The paper tackles the challenge of verifying neural ordinary differential equations (neural ODEs) by proposing an interval-based reachability method that uses mixed monotonicity techniques to compute over-approximations of reachable sets, trading tightness for efficiency, with results showing computational efficiency compared to existing tools like CORA and NNV2.0.

Neural ordinary differential equations (neural ODE) are powerful continuous-time machine learning models for depicting the behavior of complex dynamical systems, but their verification remains challenging due to limited reachability analysis tools adapted to them. We propose a novel interval-based reachability method that leverages continuous-time mixed monotonicity techniques for dynamical systems to compute an over-approximation for the neural ODE reachable sets. By exploiting the geometric structure of full initial sets and their boundaries via the homeomorphism property, our approach ensures efficient bound propagation. By embedding neural ODE dynamics into a mixed monotone system, our interval-based reachability approach, implemented in TIRA with single-step, incremental, and boundary-based approaches, provides sound and computationally efficient over-approximations compared with CORA's zonotopes and NNV2.0 star set representations, while trading tightness for efficiency.

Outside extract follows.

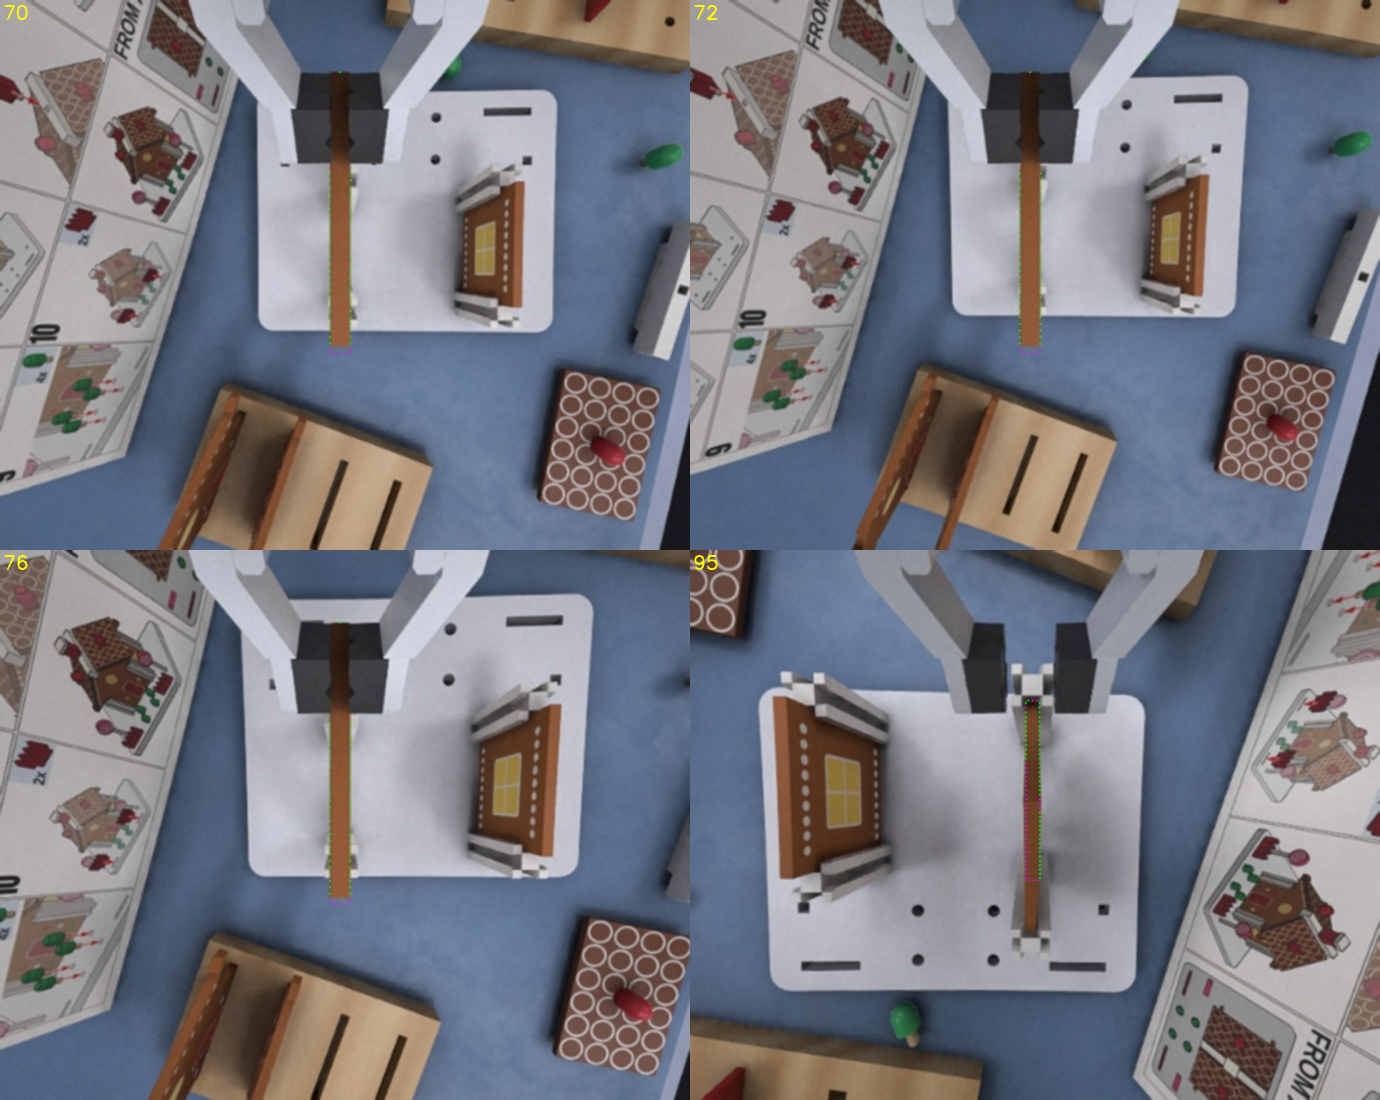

This trade-off makes our method particularly suited for high-dimensional, real-time, and safety-critical applications. Applying mixed monotonicity to neural ODE reachability analysis paves the way for lightweight formal analysis by leveraging the symmetric structure of monotone embeddings and the geometric simplicity of interval boxes, opening new avenues for scalable verification aligned with the symmetry and geometry of neural representations. This novel approach is illustrated on two numerical examples of a spiral system and a fixed-point attractor system modeled as a neural ODE.